Any chance we could get Unfinished Arena as a toy while we wait for the major update, or is it too deeply entangled with everything else?
It would probably be possible in some way, but I'd probably end up burning a lot of extra time if I do that, so I'm just going to get this whole mess out of the way. Then we'll be in a happy place where releases can be more frequent in general.
Could you alter the raws to make trees from a vascular material such as, say, entrails? If you do, will they bleed when you chop them down?
Yeah, I'm still not quite sure how trees should work, since plants generally have more variable numbers of limbs and connection relationships between them, so pretty much all you can do is make it out of the entrail material and add a blood extract (that wouldn't bleed). Ultimately, plants should move over to a unified system with creatures, which would be cool for a lot of reasons, but I'd have to square that with how their body works and also the future multi-tile trees, as well as all the current plant jobs and edibility etc.
Why is size kept as a signed value in the first place?
Toady leaked the combat formulæ for 40d, so actually all that would appear in them would be extra bonuses/penalties because the size differences ARE expected to be signed and are what matter.
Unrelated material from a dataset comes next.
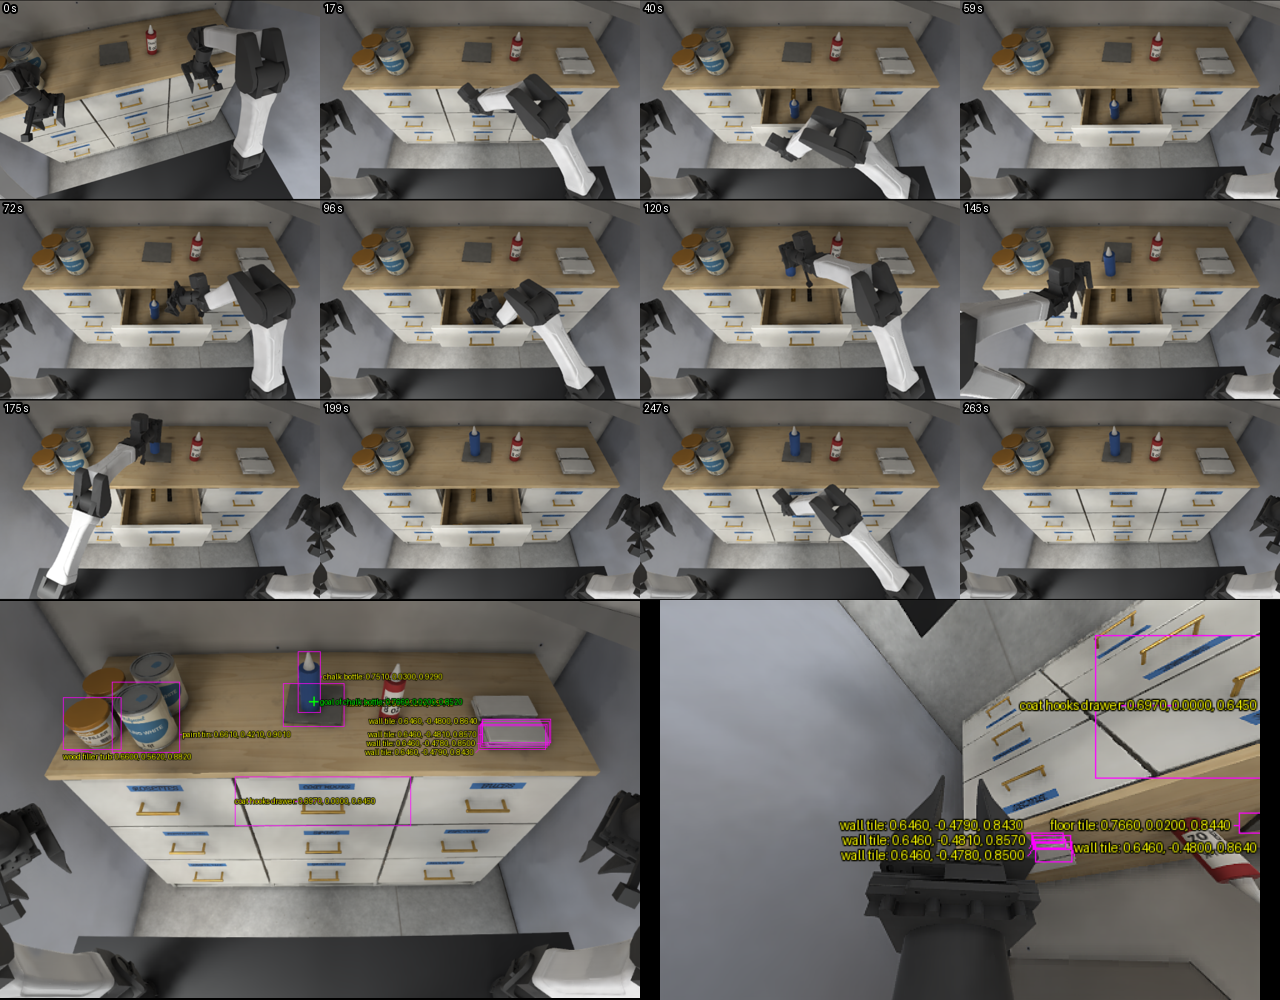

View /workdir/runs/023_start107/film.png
Yeah, I'm not part of the in-crowd as far as the intricacies of mixing signed/unsigned variables, and the bugs that come out of signed/unsigned conflicts and weird rollovers are harder to find than the more straightforward stuff that happens for sensible reasons (like this negative size bug). The combat formulas involve negative numbers and subtractions, so I've been trying not to mix.
We had mentioned a while back about the bug where the number of smelter reactions is capped. Has this been fixed, and if not are you planning on fixing it for the next release?
It's languishing with some other things in my list under "Handle a few misc. bug reports and minor interface requests that have arisen", so that should be handled before the release. Apparently I
noted it down there in December 2008, he he he.
I wonder if the melting of a tissue layer (e.g. subcutaneous fat) causes subordinate layers (skin) to slough off as well.
It's all a little weird right now -- it will for actual subordinate layers in the raw tag sense (hair on skin), but for skin over fat, which is more of a layering relationship the way things are, it's more like the fat melted first and drained out of the lion's nethers. I think it'll be better to kind of simulate things further with heat damage from blood in vascular tissues or something, so that temperature damage happens way earlier and in a more systemic fashion for blooded creatures.
Has combat debugging gotten you fed up enough with the wrestling interface to change it to a two-step system (select attacking part, select targeted part)?
Ha ha, almost. I don't remember if I have a good reason not to do it yet or if I just hadn't gotten there. I certainly can't think of anything off the top of my head.